For the chronic cavitation patient, extraction may be both the beginning and end of his or her health problems. The improperly done extraction (usually of a wisdom tooth) is frequently the beginning of a problem which may go undetected for decades, and then only be resolved by the proper extraction of some, or possibly all, of the remaining teeth, along with removal of necrotic bone from edentulous areas and aggressive systemic detoxification.
Prevention and early detection are the keys to avoiding this outcome. Improved imaging capabilities give us the tool for such early intervention.. The first step in solving the problem, however, is awareness of it. You have taken that step and are urged to take the next one.
Doctors: Learn to recognize jawbone cavitations and to either treat them surgically, or refer your patient to a qualified cavitation surgeon for treatment. Patients: Seek out a dentist familiar with jawbone pathology: It may be the unsuspected cause of your systemic problems.
Note by Cancer Tutor: So what does all of this have to do with cancer? Many cancer cases, as reported by Bill Henderson, can NEVER be cured unless the dental issues discussed above and in the prior chapter are corrected.

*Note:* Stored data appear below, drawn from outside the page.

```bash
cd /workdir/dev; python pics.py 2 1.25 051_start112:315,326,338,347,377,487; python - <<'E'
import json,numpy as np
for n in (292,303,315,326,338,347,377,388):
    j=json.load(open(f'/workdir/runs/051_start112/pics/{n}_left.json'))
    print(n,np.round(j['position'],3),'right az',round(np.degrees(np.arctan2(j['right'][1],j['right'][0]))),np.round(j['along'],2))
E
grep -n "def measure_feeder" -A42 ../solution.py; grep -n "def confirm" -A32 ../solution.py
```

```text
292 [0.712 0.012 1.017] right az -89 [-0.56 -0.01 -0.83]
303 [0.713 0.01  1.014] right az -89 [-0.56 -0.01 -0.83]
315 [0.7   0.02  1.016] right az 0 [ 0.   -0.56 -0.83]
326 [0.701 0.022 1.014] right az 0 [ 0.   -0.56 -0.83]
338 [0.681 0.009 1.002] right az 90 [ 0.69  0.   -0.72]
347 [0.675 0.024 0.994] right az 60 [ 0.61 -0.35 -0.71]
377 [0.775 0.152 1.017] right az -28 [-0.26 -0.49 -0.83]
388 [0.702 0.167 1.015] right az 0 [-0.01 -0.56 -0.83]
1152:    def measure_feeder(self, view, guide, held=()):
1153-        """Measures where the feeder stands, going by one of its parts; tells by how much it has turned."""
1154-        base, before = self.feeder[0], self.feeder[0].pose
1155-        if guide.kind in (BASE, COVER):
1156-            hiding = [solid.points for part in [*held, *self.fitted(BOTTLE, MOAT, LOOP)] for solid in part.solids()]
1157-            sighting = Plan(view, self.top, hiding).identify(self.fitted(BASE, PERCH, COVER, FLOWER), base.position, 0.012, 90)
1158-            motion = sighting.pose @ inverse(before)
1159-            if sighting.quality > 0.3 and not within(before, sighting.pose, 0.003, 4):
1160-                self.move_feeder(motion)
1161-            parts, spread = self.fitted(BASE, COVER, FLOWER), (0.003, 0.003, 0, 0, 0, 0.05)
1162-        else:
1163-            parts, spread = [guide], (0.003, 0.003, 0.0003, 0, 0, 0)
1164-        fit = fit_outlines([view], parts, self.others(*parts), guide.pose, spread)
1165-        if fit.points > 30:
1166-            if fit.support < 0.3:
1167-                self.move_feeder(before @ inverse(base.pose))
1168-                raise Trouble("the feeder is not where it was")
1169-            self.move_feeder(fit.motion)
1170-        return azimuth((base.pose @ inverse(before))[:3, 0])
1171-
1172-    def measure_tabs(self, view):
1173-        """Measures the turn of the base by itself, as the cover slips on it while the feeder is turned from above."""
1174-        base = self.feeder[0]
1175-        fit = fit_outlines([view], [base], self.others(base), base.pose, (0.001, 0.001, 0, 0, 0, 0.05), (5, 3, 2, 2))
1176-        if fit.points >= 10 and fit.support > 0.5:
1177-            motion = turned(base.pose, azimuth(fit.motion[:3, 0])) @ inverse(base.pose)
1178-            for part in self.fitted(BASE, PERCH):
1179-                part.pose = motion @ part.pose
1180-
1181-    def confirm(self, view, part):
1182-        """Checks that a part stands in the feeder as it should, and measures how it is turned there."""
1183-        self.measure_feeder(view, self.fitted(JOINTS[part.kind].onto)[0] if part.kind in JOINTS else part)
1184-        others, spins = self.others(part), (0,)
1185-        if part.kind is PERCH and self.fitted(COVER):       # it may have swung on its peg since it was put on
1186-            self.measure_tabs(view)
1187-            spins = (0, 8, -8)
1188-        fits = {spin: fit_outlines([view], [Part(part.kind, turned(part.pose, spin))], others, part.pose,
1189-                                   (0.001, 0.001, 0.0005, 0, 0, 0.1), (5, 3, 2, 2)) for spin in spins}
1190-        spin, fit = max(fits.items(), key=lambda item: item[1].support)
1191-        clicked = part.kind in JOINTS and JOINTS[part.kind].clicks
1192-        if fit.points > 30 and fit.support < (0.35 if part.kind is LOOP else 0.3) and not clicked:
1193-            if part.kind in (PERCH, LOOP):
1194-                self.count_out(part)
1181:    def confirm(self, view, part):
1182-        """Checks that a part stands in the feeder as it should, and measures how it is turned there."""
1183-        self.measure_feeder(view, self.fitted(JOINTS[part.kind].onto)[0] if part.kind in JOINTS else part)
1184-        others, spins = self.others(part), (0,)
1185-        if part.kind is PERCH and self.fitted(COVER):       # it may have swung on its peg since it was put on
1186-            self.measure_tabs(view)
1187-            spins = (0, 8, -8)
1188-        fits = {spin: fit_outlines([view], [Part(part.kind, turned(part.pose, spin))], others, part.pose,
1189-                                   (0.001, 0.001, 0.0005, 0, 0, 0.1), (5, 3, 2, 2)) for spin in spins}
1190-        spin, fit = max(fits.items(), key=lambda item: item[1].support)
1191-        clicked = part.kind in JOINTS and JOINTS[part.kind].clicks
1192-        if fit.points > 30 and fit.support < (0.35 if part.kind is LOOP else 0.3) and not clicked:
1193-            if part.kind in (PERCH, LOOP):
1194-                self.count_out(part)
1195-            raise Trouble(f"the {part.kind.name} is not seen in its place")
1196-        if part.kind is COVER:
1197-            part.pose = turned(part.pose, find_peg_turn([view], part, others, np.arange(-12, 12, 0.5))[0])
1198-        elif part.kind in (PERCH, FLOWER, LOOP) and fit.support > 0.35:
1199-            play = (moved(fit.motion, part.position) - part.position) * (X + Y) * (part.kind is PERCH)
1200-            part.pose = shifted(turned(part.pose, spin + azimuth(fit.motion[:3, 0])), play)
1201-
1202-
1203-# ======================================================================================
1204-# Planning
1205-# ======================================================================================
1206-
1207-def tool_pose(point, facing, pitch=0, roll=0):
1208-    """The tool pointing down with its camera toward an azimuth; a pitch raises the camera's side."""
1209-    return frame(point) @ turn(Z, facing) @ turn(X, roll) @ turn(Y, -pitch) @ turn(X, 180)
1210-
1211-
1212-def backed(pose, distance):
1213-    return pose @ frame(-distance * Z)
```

The reason is that cancer is caused by a very special highly pleomorphic, cell-wall deficient bacteria which can be found inside of every cancer cell. These microbes block the production of ATP molecules in cancer cells in several different ways. The microbe which causes cancer can “hide” in the mouth. This microbe, and the massive toxins caused by dental procedures, can continually reinfect the cancer.
However, not all cancer patients need the $10,000 or more procedures to fix their dental issues and finally cure their cancer; though for those who can afford it, it is certainly a highly recommended procedure for general health, if not for cancer.
Breast cancer patients are almost certainly in need of these procedures, and should automatically have them done, but any type of cancer can be caused by these procedures. See:
Mike Vrentas, who developed the Cellect-Budwig protocol, has developed a special expertise with regards to breast cancer cases and is highly recommended as a telephone consultant even if the Cellect-Budwig protocol is not used.
The individual dentists who do this procedure have largely gone “underground.” This does not mean they have fled to Mexico, it simply means that they must “hide in the grass” and avoid too much exposure. But they can be found.
It should also be emphasized that “biological dentists” and “holistic dentists” are generally NOT qualified to deal with the dental issues mentioned above!!
Ways to find the very rare dentists who are qualified was mentioned in the prior chapter.